What if the Russians weren’t responsible for paying our rogue agents at all? Say Christos Nikolaides and his family were responsible for making the payments. Why? Because they were running drugs into Moscow and that was the contribution they had to make to the cash-strapped Russians for the licence to do so. Call it a business tax.
It meant the Greeks would be using their black cash and money-laundering skills to transfer funds from their own accounts into ones in the names of our traitors – and the Russian intelligence agencies wouldn’t show up anywhere near the process. Under such a scenario, somebody who had received a large payment – the Rider of the Blue – might send an expensive box of cigars to the man who had just paid him: Christos Nikolaides, on vacation in Dubai.
I put all thoughts of sleep aside, went back into the office and launched an intense investigation – with the help of the Greek government – into the Nikolaides family’s deeply subterranean financial arrangements.
It was information discovered during this process that led me to Switzerland and the quiet streets of Geneva. Despite the city’s reputation for cleanliness, that’s a dirty little town if ever I’ve seen one.
Chapter Ten
THE OFFICES OF the world’s most secretive private bank lie behind an anonymous limestone facade in the centre of Geneva’s Quartier des Banques. There is no name displayed, but Clément Richeloud & Cie has occupied the same building for two hundred years, counting among its clients countless African despots, numerous corporate criminals and the rich descendants of a few prominent members of the Third Reich.
Richeloud’s was also the Greek family’s bankers and, as far as I could see, offered our only way forward. They would have to be persuaded to give us a list of the Nikolaides family’s transactions over the last five years – documents which would show if Christos was acting as the Russians’ paymaster and, if so, which Americans were on the payroll.
Of course, we could make an application in court, but Richeloud’s would claim, correctly, that it was illegal to divulge any information because of the Swiss government’s banking secrecy laws – legislation which has made the nation a favourite with tyrants and criminals.
It was for this reason that I contacted the bank as the Monaco-based lawyer for interests associated with the Paraguayan military and arrived on their marble doorstep prepared to discuss a range of highly confidential financial matters. Carrying an attaché case full of forged documents and the prospect of what seemed to be deposits worth hundreds of millions of dollars, I sat in a conference room full of faux antiques and waited for the bank’s managing partner.
The meeting turned out to be one of the most memorable events of my professional life – not because of Christos Nikolaides, but thanks to a lesson I learned. My education started with the opening of the oak-panelled door.
It is fair to say a lot of my work has been a row through a sewer in a glass-bottomed boat, but even by those low standards Markus Bucher was memorable. Despite being a lay preacher at Geneva’s austere Calvinist cathedral, he was, like most of his profession, up to his armpits in blood and shit. Now in his fifties, you could say he’d hit a home run – a big estate in Cologny overlooking the lake, a Bentley in the garage – but given that he had started on second base, it wasn’t really much of an achievement: his family were the largest shareholders in the privately held bank.

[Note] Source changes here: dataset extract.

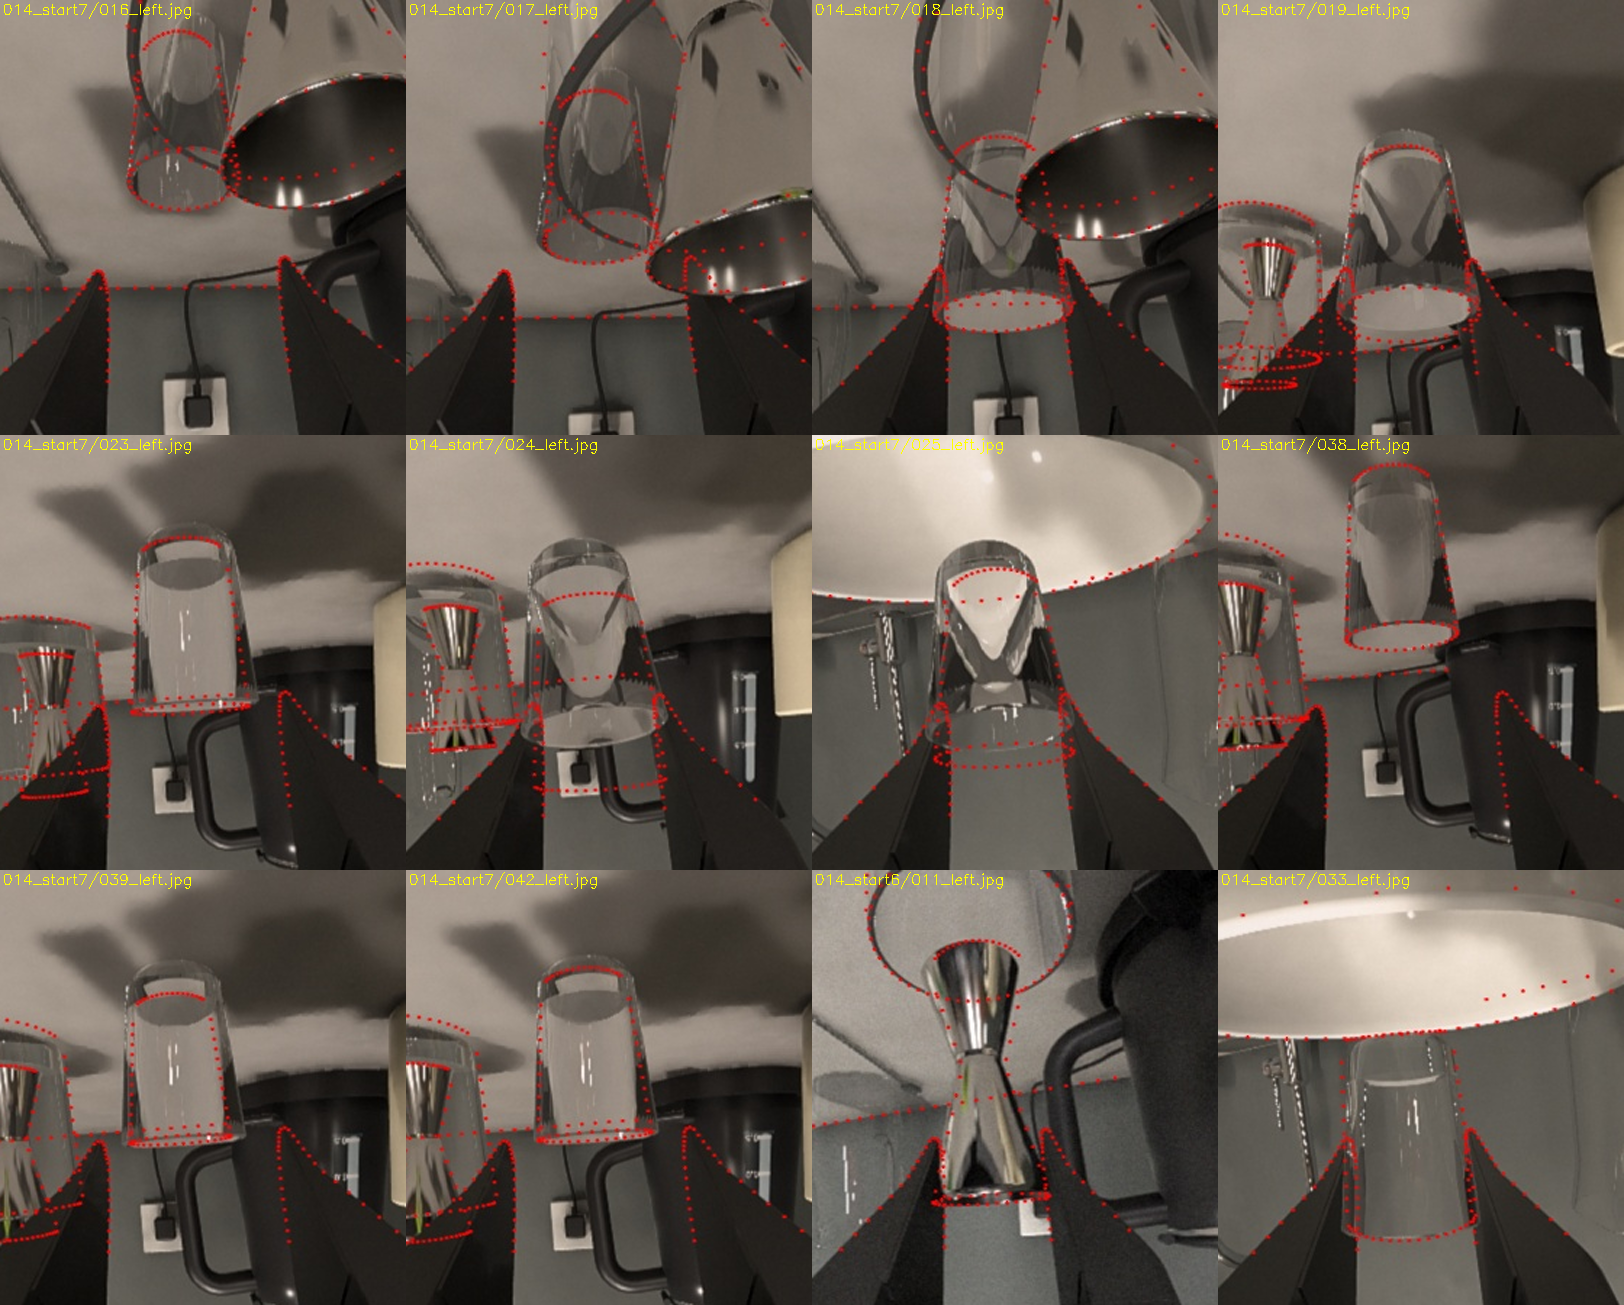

He made a big deal of the fact that the room we were in was soundproofed to ‘American intelligence agency standards’ but failed to mention the hidden camera I had registered in the frame of a portrait on the wall. It was positioned to look over a client’s shoulder and record any documents they might be holding. Just to be bloody-minded, I casually rearranged the chairs so that all the lens could see was the back of my briefcase. Amateurs, I thought.
As Bucher worked his way through the forgeries, probably mentally tallying the management fees they could earn on such huge sums, I looked at my watch – three minutes to one, almost lunchtime.
Unfortunately for the Nikolaides family, they had overlooked one salient point as they funnelled more and more money into Richeloud’s – Bucher’s only child had also entered the banking trade. Twenty-three and without much experience of men or the world, she was working in the more respectable end of the business – for Credit Suisse in Hong Kong.
I glanced at my watch again – two minutes to one. I leaned forward and quietly told Bucher: ‘I wouldn’t know anybody in the Paraguayan military from a fucking hole in the ground.’